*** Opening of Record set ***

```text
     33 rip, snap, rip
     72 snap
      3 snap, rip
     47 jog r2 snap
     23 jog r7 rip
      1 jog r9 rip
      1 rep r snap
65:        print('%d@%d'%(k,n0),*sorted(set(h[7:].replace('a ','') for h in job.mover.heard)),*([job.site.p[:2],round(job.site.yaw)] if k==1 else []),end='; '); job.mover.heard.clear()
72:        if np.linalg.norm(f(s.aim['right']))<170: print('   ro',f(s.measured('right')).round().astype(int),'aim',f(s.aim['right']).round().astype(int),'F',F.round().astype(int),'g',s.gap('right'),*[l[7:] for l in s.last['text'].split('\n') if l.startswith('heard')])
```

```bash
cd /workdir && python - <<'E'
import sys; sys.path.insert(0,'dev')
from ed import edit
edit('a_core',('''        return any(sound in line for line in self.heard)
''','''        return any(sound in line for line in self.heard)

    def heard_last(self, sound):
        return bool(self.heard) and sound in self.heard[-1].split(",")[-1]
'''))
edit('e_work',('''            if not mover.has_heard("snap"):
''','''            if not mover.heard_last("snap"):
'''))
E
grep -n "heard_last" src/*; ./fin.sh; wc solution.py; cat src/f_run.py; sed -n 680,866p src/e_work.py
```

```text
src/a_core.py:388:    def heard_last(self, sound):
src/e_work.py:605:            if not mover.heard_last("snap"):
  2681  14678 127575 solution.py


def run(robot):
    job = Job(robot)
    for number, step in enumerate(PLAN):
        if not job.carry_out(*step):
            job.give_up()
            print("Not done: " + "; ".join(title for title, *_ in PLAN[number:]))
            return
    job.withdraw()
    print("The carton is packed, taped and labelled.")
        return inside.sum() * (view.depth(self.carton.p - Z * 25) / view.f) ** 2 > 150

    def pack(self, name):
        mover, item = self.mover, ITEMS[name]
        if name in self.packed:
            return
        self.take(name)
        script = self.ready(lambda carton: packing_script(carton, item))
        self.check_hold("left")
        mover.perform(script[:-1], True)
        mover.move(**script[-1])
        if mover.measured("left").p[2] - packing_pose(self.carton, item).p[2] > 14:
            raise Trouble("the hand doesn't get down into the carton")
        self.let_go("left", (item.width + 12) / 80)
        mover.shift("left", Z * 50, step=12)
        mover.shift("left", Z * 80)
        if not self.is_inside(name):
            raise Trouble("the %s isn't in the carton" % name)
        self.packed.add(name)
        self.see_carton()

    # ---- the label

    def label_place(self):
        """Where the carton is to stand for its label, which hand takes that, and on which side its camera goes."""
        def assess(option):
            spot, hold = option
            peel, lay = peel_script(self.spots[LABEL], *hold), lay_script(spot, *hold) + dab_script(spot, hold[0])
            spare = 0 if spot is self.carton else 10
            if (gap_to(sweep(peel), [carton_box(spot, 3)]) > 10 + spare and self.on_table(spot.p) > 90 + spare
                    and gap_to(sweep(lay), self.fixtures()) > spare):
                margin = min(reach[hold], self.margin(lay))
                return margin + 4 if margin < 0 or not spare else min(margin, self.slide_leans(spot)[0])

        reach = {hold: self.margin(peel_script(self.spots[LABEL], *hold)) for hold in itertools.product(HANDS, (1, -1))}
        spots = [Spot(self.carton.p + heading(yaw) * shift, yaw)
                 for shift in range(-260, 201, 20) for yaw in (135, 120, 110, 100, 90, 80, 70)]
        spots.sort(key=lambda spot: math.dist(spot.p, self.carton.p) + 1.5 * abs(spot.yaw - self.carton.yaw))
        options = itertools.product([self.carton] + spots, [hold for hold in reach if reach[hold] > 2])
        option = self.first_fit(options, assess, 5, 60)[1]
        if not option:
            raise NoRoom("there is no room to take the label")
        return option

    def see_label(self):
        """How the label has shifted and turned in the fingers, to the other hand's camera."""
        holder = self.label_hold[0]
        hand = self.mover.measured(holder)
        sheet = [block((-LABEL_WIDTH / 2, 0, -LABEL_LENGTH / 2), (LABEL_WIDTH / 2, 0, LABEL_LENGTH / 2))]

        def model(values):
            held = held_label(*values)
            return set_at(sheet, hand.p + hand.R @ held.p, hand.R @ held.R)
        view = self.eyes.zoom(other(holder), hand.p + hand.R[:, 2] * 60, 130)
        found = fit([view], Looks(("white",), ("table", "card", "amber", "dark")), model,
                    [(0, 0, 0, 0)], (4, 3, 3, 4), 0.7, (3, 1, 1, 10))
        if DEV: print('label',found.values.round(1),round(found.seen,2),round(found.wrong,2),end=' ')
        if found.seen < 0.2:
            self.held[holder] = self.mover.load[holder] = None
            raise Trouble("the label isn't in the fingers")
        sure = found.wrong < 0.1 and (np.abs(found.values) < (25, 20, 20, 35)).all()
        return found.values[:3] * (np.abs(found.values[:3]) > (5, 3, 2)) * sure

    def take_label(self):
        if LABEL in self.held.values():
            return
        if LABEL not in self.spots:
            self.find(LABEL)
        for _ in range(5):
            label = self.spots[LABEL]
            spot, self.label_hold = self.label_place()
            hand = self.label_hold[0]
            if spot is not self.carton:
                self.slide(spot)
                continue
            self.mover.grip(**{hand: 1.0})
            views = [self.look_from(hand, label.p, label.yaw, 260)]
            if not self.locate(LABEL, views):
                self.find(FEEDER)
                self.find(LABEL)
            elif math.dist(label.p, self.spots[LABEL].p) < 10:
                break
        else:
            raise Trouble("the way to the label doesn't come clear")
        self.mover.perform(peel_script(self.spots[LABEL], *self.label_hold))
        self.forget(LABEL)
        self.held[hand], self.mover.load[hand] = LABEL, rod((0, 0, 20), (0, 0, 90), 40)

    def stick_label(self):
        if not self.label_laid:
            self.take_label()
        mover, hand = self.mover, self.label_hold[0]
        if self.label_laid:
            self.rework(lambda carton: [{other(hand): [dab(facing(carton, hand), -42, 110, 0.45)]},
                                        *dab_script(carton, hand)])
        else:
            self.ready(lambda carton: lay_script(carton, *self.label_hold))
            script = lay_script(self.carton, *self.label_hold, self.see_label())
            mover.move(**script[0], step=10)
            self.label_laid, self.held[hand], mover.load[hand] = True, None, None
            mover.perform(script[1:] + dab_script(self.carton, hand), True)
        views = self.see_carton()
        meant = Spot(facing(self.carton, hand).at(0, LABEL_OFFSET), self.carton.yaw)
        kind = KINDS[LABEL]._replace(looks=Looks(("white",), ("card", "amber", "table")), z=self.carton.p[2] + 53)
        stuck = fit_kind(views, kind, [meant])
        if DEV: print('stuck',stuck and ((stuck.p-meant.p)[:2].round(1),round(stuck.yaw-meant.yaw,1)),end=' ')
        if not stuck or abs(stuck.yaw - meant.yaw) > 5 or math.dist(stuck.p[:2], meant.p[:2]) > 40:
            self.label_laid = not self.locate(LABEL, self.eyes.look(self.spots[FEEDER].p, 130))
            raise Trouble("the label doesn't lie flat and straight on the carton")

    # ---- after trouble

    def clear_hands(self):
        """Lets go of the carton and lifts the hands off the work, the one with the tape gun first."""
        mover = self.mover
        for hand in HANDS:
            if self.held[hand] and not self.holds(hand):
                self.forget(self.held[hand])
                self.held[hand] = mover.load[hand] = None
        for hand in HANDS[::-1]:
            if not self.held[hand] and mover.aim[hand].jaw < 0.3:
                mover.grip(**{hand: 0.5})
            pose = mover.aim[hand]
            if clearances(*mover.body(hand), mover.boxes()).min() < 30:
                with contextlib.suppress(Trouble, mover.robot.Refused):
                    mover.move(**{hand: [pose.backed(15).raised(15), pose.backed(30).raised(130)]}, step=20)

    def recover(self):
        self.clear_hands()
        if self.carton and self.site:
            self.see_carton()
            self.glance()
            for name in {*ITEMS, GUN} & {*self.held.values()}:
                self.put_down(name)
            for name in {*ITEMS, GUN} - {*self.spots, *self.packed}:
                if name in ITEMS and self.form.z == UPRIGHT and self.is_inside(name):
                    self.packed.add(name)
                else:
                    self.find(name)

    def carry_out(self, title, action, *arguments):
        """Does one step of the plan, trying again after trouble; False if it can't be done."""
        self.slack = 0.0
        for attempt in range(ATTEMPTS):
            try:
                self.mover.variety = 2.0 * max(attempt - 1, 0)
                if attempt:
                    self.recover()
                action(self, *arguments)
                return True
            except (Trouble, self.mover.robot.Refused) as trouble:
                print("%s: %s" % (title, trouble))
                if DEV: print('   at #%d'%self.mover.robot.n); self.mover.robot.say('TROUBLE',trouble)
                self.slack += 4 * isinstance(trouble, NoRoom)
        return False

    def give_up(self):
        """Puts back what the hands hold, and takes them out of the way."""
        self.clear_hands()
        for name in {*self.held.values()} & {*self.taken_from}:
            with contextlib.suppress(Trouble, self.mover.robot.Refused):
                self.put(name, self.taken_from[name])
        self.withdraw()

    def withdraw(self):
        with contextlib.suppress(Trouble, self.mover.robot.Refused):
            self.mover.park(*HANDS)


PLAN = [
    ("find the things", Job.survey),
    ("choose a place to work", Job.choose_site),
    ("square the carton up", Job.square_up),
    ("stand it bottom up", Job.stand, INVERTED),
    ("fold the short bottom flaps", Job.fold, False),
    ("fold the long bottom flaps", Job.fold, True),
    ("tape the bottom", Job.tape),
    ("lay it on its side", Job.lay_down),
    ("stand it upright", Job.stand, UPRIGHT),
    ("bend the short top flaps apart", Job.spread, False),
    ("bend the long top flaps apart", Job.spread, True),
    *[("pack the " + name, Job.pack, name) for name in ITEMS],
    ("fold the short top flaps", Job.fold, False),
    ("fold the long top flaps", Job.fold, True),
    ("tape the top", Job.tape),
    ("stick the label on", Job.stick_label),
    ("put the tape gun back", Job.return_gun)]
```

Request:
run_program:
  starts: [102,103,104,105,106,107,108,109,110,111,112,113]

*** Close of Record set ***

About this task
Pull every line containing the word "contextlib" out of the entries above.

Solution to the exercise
                with contextlib.suppress(Trouble, mover.robot.Refused):
            with contextlib.suppress(Trouble, self.mover.robot.Refused):
        with contextlib.suppress(Trouble, self.mover.robot.Refused):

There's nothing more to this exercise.